13. Include culturally and linguistically appropriate programs that affirmatively address racial and ethnic disparities, including the recognition of disability-based health disparities

Federally conducted and supported health care programs must collect data on race, ethnicity, sex, primary language, and disability status. A population is considered a health disparity population if there is a significant disparity in disease incidence, prevalence, morbidity, mortality, or survival rates or in quality, outcomes, cost, use of health services, or satisfaction with health services compared to the general population.
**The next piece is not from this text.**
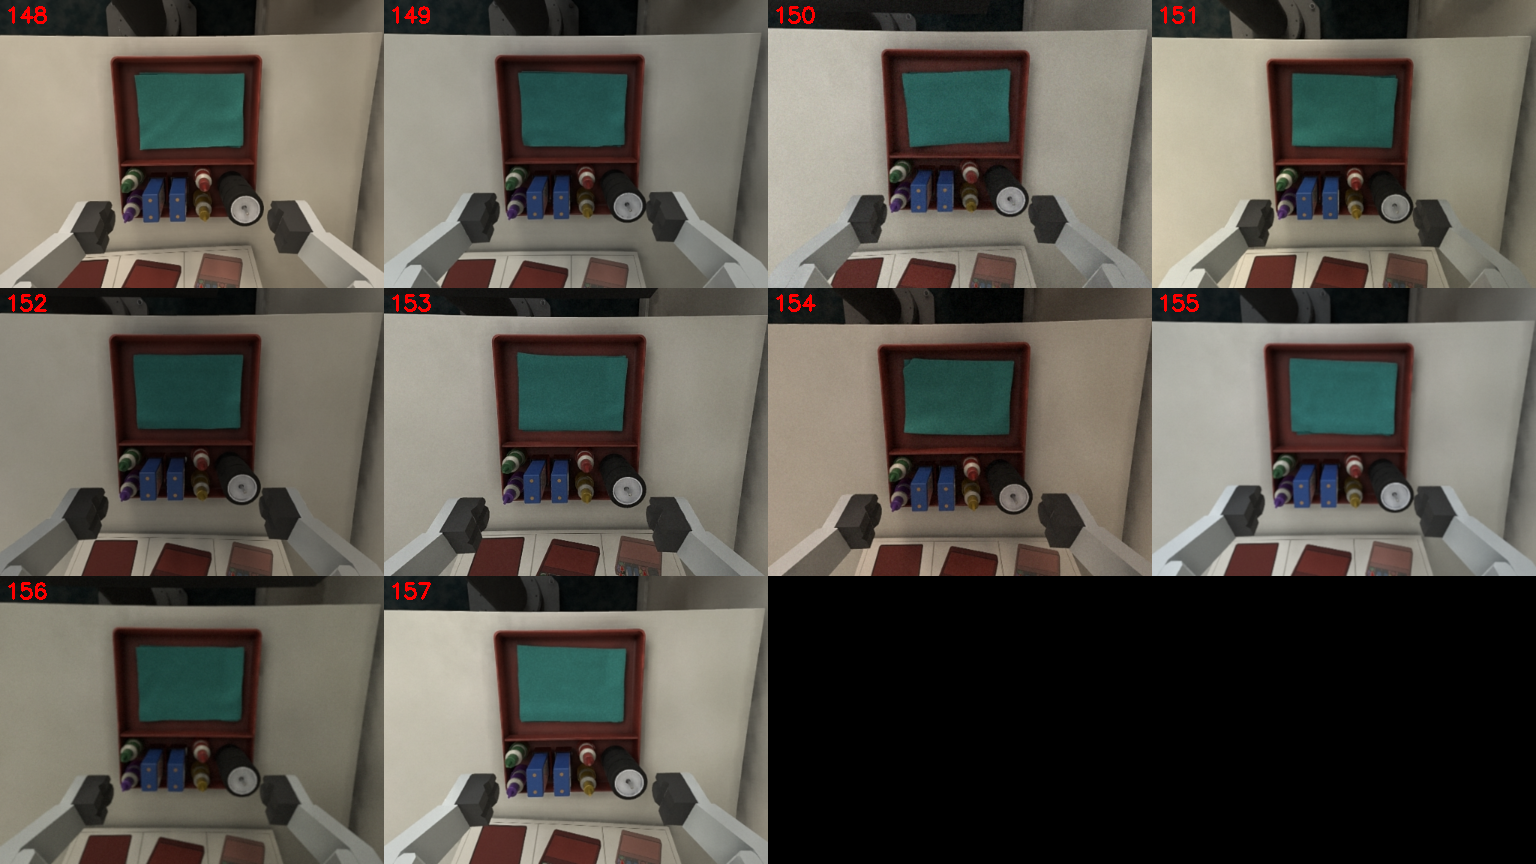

Health plans and health providers are then required, albeit with federal financial assistance, to address these disparities.

Health plans in the health insurance exchanges are to conduct public education activities, including those that are culturally and linguistically appropriate for the needs of the population to be served. Federal grants will be available to promote shared decision-making between patients and professionals including trade-offs among treatment options, patient preferences, and patient values.

Conclusion

While many disagree about the appropriate role of the federal government in health care, the individual mandate, and the financial impact of taxes and fees, people with ADHD and related and co-occurring disorders should directly benefit from health reform. Individuals who have faced discrimination and lack of insurance coverage because of their disability would benefit from health reform. While issues of affordability continue to be confusing and controversial, health reform makes the most significant progress toward universally affordable and appropriate health insurance in generations.